SPACE FACE! SPACE FACE!

Ugg boots posted:

I can't loving stand this when I see it.

Which part bugs you the most? For me it's the unexplained lines of code cluttering up the project when you already have a revision control system in place. The rare times I do it I put a date stamp and a one line explanation of why at least.

Wheany
Mar 17, 2006

Spinyahahahahahahahahahahahaha!

Doctor Rope
I love this

/*

[... commented out code ...]

someVariable = someObscureFunction();

[... commented out code ...]

*/

When grepping trying to find references to someVariable or someObscureFunction.

Hughlander
May 11, 2005

Received a library from a 3rd party today with a 'sample' program included called UniteTest_LIBRARYNAME.CPP...

Open it up and it's barely an integration test. The entire thing is one pass through a transaction, create transaction, run transaction, cleanup transaction.

There's no edge cases. There's no error cases, hell there's only the single 'correct' case.

I've never gone so quickly from elation to depression. (Oh hey, Unit Testing! That's... :confused: not Unit Testing...)

Brecht
Nov 7, 2009

Hughlander posted:

Received a library from a 3rd party today with a 'sample' program included called UniteTest_LIBRARYNAME.CPP...

Open it up and it's barely an integration test. The entire thing is one pass through a transaction, create transaction, run transaction, cleanup transaction.

There's no edge cases. There's no error cases, hell there's only the single 'correct' case.

I've never gone so quickly from elation to depression. (Oh hey, Unit Testing! That's... :confused: not Unit Testing...)
While I agree with you that what you described totally sucks, testing one code path exclusively is precisely a unit test. And integration tests are the next level "above" unit tests, not below. So I guess the point of this post is I'm confused by your terminology.

Dessert Rose
May 17, 2004

awoken in control of a lucid deep dream...

Scaramouche posted:

Which part bugs you the most? For me it's the unexplained lines of code cluttering up the project when you already have a revision control system in place. The rare times I do it I put a date stamp and a one line explanation of why at least.

I really enjoy deleting these blocks. My favorite is when the file is 90% commented out code from a year ago that isn't relevant to anything at all in the current version.

Brecht posted:

While I agree with you that what you described totally sucks, testing one code path exclusively is precisely a unit test. And integration tests are the next level "above" unit tests, not below. So I guess the point of this post is I'm confused by your terminology.

The thing he's describing is an integration test - an end-to-end integration test specifically. And at best a BVT. All that test does is say "Yup, you didn't break the universe". It doesn't tell you what "unit" broke, just that "it's broken".

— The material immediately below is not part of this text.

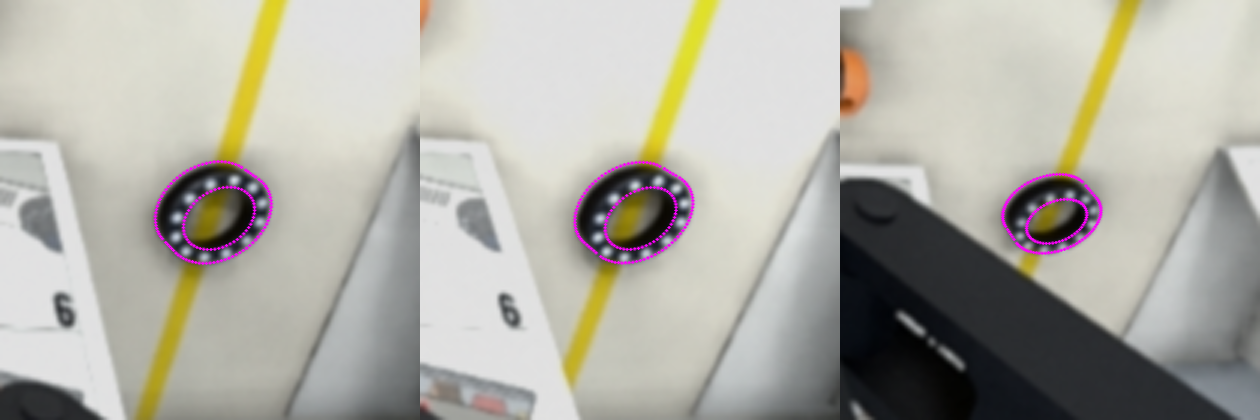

Unit tests don't test one "code path", they test one "unit of code", which is usually a single method (or object), and generally test that unit multiple ways, hitting all the possible edge cases. Failing (well-designed) unit tests usually give you a lot of detail on what exactly broke.

Dessert Rose fucked around with this message at 20:53 on Jun 7, 2011

Brecht
Nov 7, 2009

Ryouga Inverse posted:

The thing he's describing is an integration test - an end-to-end integration test specifically. And at best a BVT. All that test does is say "Yup, you didn't break the universe". It doesn't tell you what "unit" broke, just that "it's broken".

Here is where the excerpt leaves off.